Demus has performed an invaluable service for medieval scholarship, as well as for all mosaic lovers, for Venice, an for her great church, tracing the progress of decoration, restoration and replacement from the end of the 11th through the 13th centuries. With great brilliance, he has analyzed the techniques and iconography of the mosaics and identified when and by whom they were crafted. He divides the mosaic styles into local Venetian, imported (primarily from Constantinople) and Western, and he identifies the iconographic programs of individual workshops, presenting his conclusions with great 009clarity and always in the setting of the history of Venice and her relations with Constantinople. Furthermore, he brings together comparative material from other churches in the Venetian Lagoon on the Adriatic Sea (for example, from Trieste, Torcello and Murano) and from churches in Greece, Sicily and elsewhere. Thus, he establishes the position of the mosaics of San Marco in the artistic milieu of the 12th and 13th centuries. Some of the analyses and studies appeared in Demus’s other publications, but it is clear that his earlier conclusions have been re-evaluated and refined, and that this new book bursts with fresh material and new observations.
Although mosaics cover more than 20,000 feet of the wall surface of San Marco, only one-third of the mosaic decoration is original; much of it is restored. Demus distinguishes the original material from the restorations, and identifies and dates the new mosaics that replaced the damaged ones. He concentrates on the medieval mosaics of the 11th through 13th centuries and leaves to other scholars the decoration added primarily between the 14th and 17th centuries. One can understand this focus because the medieval material is, quite simply, spectacular, presenting an image of the kingdom of God and of the wealth of the aristocratic sponsors of the programs, the doges. Against the golden backgrounds that sheathe the walls, vaults and domes, polychrome figures and scenes from the Old and New Testaments, the Apocrypha, and prophets, martyrs, saints and apostles inhabit the celestial and earthly spheres of the church. Many of the scenes depict Old and New Testament sites in the Holy Land, such as Bethlehem, Gaza, Jerusalem and Mt. Nebo, using imagery that was transmitted and transformed by successive workshops in the East and West.

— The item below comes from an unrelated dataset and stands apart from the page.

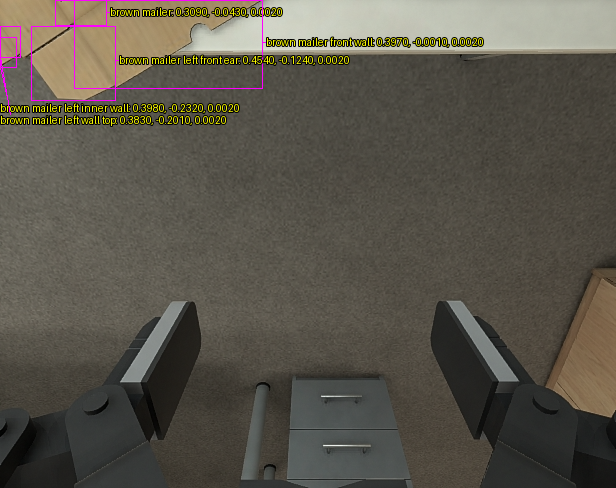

The domes in the vestibule (atrium) at San Marco contain 13th-century mosaics from the Old Testament (the pre-patriarchal stories and the stories of Abraham, Joseph and the life of Moses). These scenes are richer in color and contain more narrative and descriptive elements than the 12th-century mosaics inside the church. Although the interior is also decorated with some 13th-century mosaics (the life of the patron saint, Mark, the Agony in the Garden, and the Communion of the Apostles, among others), the 12th-century programs predominate, with both Old and New Testament scenes conveying the central theme of the History of Salvation. The main east-west axis of the interior is dominated by three domes decorated with the standard schemes 010used in Byzantine domes: Christ Emmanuel with the Virgin and prophets (a variation on the theme of the Byzantine Pantocrator—the all-powerful Christ), the Ascension and the Pentecost. They are combined here, however, in a most un-Byzantine manner, because San Marco had more domes than the smaller, standard Byzantine church. Scenes from the infancy, ministry and passion of Christ, as well as scenes from the life of the Virgin and other events spread across the subordinate vaulted surfaces and flat walls of the church.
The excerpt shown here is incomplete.